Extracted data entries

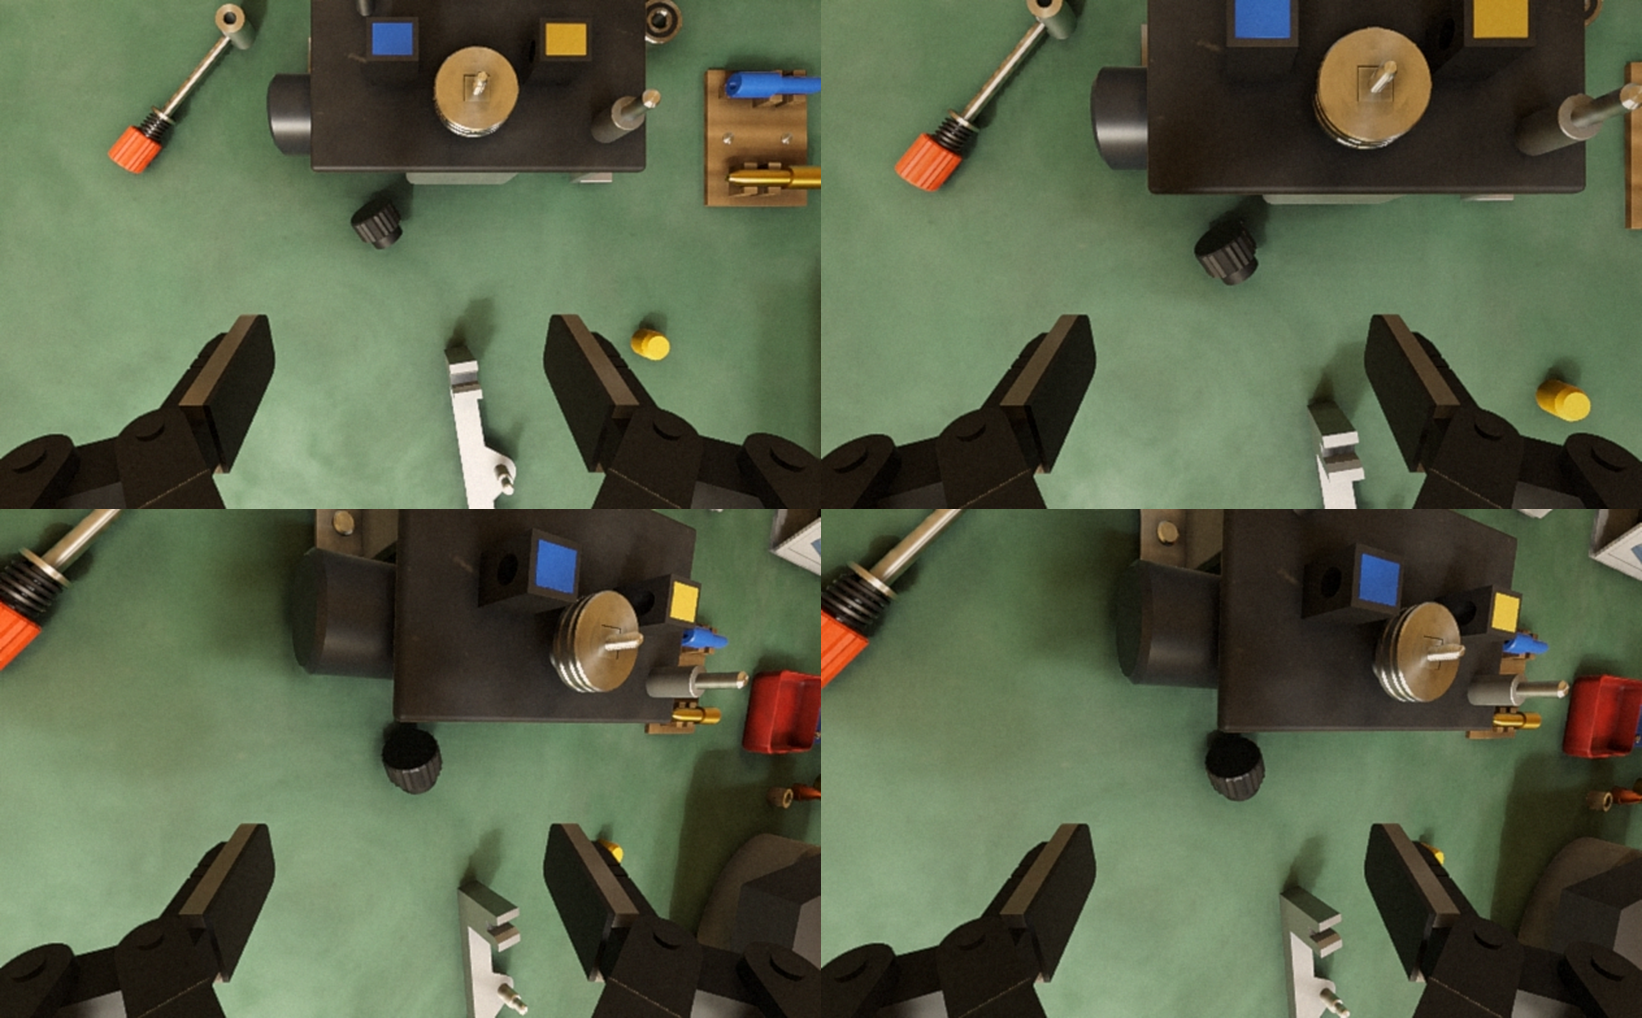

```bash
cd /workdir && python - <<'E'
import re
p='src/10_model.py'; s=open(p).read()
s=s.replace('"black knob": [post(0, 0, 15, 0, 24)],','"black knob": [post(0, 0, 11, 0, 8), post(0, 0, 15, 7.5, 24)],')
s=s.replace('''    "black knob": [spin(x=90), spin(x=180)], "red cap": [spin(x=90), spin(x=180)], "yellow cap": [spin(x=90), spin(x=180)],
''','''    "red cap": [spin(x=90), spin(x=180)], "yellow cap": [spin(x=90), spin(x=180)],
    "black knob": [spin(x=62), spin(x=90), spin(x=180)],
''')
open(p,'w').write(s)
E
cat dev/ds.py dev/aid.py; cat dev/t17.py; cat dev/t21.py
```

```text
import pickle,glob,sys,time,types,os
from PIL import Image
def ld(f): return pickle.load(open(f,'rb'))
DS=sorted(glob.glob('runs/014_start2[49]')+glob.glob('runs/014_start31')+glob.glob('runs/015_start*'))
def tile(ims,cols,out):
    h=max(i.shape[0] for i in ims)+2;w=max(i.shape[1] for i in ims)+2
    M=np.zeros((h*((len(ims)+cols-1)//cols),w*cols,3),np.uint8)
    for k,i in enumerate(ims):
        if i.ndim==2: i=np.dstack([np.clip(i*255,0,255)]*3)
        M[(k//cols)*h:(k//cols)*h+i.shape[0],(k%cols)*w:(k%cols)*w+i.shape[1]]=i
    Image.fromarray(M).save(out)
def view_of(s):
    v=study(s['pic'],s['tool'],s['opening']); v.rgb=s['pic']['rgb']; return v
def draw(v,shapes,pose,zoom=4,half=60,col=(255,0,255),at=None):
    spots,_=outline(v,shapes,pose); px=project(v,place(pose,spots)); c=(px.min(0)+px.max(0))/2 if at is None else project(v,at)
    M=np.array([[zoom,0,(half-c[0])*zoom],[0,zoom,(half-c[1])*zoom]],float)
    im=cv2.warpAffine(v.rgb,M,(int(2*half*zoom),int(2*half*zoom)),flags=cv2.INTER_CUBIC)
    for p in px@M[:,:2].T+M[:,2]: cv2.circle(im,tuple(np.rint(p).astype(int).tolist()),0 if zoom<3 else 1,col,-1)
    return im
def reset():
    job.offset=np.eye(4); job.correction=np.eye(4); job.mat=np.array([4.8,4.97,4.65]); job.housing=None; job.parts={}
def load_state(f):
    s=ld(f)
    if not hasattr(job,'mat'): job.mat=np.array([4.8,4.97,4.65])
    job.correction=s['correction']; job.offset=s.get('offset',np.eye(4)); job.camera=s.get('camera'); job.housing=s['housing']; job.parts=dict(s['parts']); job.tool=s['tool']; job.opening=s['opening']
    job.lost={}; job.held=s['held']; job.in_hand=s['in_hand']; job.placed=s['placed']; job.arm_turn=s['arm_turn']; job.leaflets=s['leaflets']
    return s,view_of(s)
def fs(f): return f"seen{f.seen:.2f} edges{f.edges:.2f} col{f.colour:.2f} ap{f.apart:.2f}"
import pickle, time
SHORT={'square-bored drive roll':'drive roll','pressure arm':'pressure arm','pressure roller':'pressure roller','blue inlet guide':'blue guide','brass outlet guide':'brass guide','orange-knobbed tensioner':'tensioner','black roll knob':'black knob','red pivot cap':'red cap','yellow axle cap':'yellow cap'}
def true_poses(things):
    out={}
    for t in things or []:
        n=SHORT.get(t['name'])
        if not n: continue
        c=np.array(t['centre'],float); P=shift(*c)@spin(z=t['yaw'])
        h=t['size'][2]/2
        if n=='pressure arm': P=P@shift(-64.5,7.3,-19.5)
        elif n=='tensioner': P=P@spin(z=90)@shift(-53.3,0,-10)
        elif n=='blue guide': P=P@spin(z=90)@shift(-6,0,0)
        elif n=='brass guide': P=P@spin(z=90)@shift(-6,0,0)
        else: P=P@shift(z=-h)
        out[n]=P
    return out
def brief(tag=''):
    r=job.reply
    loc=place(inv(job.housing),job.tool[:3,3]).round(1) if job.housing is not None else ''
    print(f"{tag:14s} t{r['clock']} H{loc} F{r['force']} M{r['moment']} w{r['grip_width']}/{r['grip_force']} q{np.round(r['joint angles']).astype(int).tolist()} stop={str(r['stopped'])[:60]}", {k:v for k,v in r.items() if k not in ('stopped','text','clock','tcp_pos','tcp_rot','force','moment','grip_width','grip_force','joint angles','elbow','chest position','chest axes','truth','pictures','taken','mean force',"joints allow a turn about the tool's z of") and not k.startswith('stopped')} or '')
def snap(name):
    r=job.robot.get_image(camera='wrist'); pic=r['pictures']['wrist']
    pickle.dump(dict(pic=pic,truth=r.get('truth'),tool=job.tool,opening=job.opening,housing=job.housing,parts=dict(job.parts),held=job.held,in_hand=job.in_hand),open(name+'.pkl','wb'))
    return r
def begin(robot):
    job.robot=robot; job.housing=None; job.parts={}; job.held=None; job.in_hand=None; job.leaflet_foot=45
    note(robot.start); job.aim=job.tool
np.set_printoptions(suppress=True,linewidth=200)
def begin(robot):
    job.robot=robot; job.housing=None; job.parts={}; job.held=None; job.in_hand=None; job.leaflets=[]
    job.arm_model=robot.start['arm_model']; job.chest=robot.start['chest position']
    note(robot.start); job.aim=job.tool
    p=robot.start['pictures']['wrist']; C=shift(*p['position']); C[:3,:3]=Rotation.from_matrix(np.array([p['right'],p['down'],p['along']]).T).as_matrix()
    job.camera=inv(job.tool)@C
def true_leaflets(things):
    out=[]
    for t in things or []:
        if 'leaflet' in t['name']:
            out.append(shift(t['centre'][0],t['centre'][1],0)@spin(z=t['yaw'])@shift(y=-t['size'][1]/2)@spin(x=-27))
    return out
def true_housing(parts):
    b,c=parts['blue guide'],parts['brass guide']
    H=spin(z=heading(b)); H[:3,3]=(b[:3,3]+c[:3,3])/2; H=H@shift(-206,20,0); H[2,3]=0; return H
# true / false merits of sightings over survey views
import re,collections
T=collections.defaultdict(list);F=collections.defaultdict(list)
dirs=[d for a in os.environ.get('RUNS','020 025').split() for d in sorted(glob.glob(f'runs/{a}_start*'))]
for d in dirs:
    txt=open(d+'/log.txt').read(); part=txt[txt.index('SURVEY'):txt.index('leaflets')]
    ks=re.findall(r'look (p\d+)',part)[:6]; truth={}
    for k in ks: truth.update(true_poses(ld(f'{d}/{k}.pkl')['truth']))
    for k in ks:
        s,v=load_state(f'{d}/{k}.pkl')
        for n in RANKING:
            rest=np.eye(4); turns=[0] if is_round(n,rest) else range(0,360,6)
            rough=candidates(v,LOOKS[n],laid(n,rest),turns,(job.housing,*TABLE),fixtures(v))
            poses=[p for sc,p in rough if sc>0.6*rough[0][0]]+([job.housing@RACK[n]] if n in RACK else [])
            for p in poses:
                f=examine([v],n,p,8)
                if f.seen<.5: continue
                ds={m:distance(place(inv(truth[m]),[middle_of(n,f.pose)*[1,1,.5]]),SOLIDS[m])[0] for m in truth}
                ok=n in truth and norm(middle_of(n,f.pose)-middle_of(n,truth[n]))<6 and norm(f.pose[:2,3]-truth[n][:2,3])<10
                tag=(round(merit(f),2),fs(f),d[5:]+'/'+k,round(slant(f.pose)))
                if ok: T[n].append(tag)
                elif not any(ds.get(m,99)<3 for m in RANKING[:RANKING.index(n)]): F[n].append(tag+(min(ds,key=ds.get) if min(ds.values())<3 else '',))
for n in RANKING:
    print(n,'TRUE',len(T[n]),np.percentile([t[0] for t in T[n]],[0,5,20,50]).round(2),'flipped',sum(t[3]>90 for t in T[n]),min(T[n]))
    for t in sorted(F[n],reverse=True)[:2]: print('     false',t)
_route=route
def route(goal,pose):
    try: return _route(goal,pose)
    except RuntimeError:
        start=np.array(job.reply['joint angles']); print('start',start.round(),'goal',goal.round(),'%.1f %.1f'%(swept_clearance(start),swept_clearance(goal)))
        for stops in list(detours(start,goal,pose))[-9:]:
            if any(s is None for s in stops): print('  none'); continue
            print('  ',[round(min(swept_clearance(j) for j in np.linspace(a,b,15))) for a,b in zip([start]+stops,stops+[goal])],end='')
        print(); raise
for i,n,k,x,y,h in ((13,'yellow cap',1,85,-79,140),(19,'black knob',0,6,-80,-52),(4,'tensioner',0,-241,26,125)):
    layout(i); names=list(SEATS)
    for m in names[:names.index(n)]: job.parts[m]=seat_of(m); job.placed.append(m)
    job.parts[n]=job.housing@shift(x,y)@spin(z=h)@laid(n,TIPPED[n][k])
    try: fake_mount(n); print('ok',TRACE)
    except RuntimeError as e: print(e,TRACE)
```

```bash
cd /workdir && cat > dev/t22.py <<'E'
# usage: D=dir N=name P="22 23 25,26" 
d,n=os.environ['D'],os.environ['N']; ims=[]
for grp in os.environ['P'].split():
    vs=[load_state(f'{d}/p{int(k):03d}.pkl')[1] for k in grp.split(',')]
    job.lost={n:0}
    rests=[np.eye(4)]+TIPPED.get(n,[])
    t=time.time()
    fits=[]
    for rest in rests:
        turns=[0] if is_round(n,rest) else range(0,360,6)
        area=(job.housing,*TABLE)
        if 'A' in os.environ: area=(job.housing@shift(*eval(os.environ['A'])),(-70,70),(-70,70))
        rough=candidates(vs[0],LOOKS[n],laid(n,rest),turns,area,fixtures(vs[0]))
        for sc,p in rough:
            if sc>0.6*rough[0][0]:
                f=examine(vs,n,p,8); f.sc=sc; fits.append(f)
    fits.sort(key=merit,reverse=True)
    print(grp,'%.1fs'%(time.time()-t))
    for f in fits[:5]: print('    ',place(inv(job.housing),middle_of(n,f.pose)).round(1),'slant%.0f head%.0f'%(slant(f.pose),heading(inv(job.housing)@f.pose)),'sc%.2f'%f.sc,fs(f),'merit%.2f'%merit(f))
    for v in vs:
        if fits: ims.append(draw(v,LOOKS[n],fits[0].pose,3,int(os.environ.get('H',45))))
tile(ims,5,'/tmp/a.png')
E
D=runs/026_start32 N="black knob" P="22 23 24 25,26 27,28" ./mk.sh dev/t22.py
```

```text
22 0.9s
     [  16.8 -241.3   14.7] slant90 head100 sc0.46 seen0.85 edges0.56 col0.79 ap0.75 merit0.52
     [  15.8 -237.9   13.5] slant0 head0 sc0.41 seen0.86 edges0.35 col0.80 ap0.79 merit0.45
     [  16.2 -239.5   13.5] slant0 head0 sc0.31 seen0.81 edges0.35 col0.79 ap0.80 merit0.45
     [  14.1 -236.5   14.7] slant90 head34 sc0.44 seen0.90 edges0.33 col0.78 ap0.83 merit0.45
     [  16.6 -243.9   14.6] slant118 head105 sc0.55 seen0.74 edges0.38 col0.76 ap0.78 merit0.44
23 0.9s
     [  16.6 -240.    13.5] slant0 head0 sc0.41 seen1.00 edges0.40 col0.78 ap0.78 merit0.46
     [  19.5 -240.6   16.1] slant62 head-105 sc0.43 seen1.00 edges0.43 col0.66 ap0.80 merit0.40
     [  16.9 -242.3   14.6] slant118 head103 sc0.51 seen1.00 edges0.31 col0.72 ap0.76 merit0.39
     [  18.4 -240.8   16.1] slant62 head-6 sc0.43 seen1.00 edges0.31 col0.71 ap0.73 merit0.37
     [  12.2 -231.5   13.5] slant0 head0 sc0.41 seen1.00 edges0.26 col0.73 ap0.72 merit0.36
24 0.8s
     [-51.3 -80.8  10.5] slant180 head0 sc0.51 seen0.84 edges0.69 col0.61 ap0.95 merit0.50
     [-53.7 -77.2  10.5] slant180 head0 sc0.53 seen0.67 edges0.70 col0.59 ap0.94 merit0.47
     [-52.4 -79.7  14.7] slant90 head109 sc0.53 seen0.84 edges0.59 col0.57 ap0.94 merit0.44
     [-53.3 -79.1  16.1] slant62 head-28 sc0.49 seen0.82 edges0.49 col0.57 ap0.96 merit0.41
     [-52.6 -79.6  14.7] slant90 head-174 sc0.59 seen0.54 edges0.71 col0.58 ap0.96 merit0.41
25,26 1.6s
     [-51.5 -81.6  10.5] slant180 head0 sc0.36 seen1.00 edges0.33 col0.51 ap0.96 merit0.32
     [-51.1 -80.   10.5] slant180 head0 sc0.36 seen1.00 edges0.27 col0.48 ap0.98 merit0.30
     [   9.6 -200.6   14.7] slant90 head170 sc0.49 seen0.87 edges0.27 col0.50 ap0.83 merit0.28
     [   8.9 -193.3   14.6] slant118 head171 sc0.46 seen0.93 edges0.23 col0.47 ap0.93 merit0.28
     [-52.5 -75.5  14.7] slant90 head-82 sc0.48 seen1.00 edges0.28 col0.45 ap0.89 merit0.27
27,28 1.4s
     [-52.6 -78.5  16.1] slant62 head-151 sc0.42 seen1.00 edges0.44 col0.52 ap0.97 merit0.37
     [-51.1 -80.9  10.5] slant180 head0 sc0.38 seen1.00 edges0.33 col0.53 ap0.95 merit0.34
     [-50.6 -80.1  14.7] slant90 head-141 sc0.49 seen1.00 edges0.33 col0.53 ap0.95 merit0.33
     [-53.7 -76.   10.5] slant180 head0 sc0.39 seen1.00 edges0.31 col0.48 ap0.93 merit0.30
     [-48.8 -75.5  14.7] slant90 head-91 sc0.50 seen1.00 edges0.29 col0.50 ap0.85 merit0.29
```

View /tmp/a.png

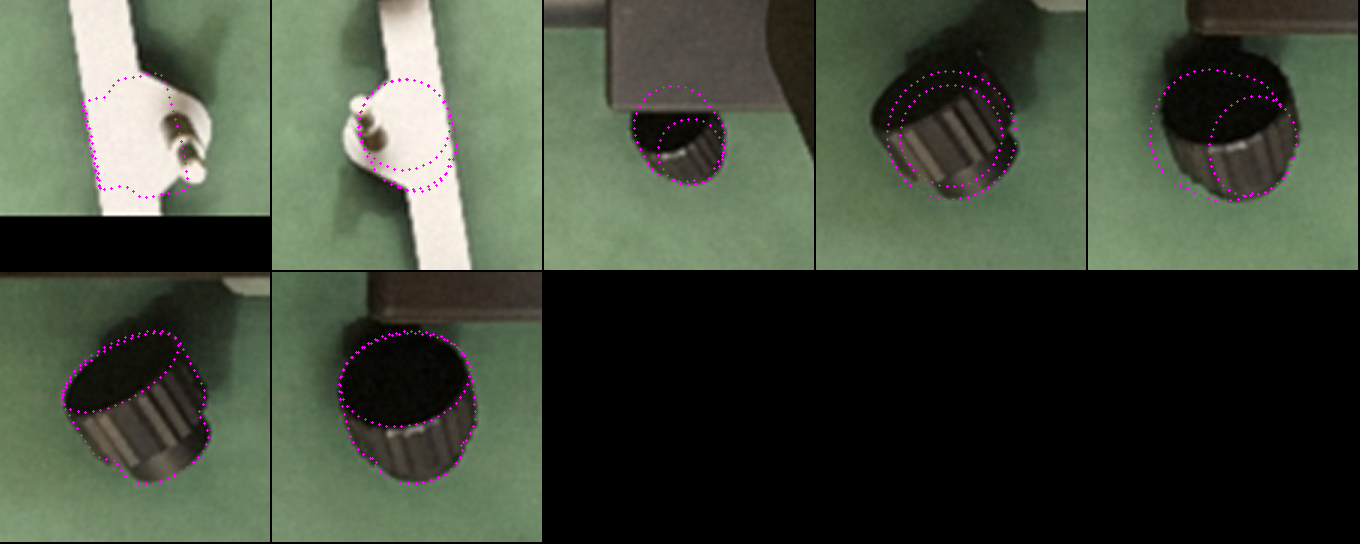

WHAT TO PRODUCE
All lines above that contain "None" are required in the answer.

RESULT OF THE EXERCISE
def draw(v,shapes,pose,zoom=4,half=60,col=(255,0,255),at=None):
    spots,_=outline(v,shapes,pose); px=project(v,place(pose,spots)); c=(px.min(0)+px.max(0))/2 if at is None else project(v,at)
    job.offset=np.eye(4); job.correction=np.eye(4); job.mat=np.array([4.8,4.97,4.65]); job.housing=None; job.parts={}
    loc=place(inv(job.housing),job.tool[:3,3]).round(1) if job.housing is not None else ''
    job.robot=robot; job.housing=None; job.parts={}; job.held=None; job.in_hand=None; job.leaflet_foot=45
    job.robot=robot; job.housing=None; job.parts={}; job.held=None; job.in_hand=None; job.leaflets=[]
            if any(s is None for s in stops): print('  none'); continue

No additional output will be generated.